Mike G wrote:The average offensive rating in 1989 was 110, Jordan was at 112...
Actually, league avg that year was 107.8
No it wasn't, it was 110 in the playoffs. What the average was in the regular season is less relevant to me.
But if we entertain that hypothesis, see my other response a little below.
Against the Cavs and the Pistons, average ORtg was 103 and 105 respectively. It's irrelevant what anyone averaged against the Hornets.
105.3 is equivalent to the Timberwolves basically, you're being silly.
The top 3 defenses in 2013: 100, 100, 102. 1988 is garbage next to that.
Everything is relevant, it is called league environment. Your guy was atrocious in those seasons against Detroit. You cited per game numbers, but that is not logical. A raw rating of 106 is simply terrible.
Bulls also knocked off the Knicks en route to the ECF. The #6 seed bumps off the #3 and the #2 before losing to the #1 in 6 games. Led by the very average (if that) Michael Jordan, they gave the Pistons their only 2 losses of this postseason. How does that work?
Where do you get O-Rtg for a series? Against the Pistons, Jordan had ORtg of 105, 104, 143, 110, 127, and 94. Against a DRtg of 105, that's one below-avg game (offensively), 2 average, 1 above-avg, and 2 severely above-avg.

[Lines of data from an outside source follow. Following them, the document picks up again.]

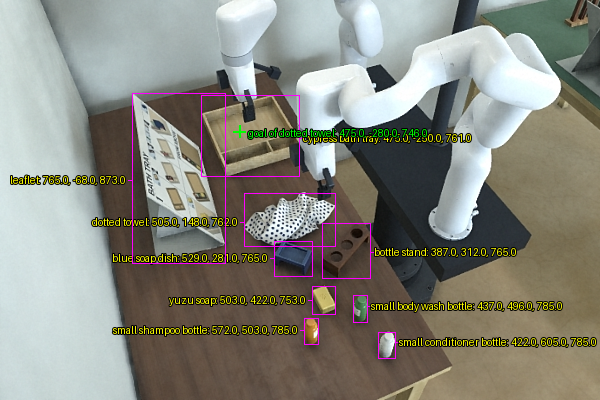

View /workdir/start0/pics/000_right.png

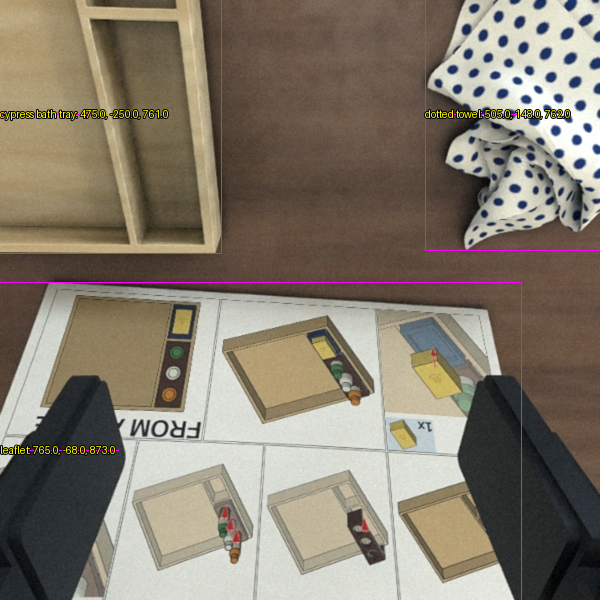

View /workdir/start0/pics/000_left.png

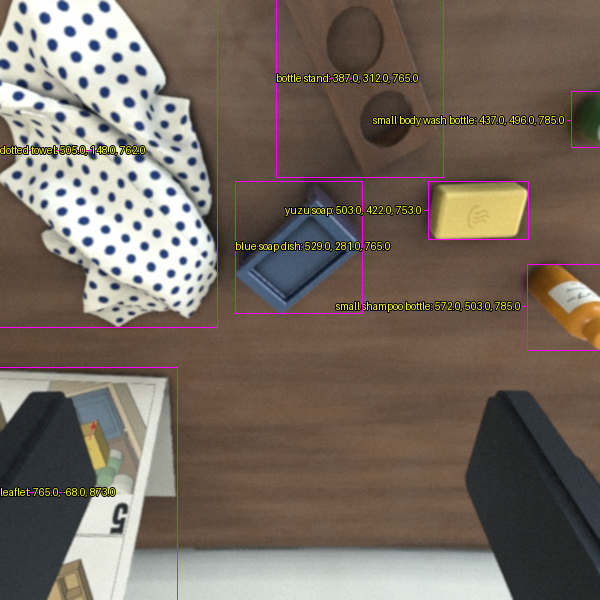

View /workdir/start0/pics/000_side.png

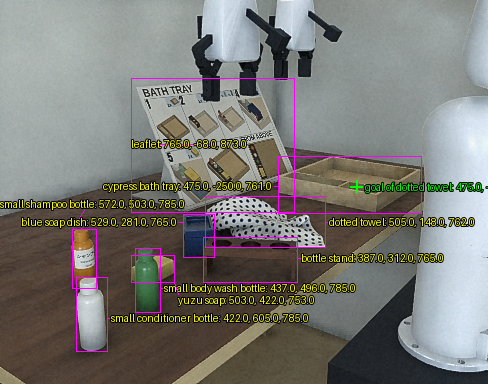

His averages for the series: 114 ORtg, 106 DRtg
For the 1989 playoffs, ORtg of 120, vs the #1, #2, and #5 defensive teams in the East.
I never brought up the first round of the 88 playoffs.
I said against the 88 Pistons, 89 Pistons, 92 Knicks, etc. Yes 120 back then is like 114 now, Kobeish. Even worse than Kobe against the Pistons.
His numbers against the Cavs don't matter, what matters is his 106 offensive rating on 31 USG%. That's atrocious for 1988, it would be the equivalent of him doing about 100 in the 2013 playoffs, a complete chokejob.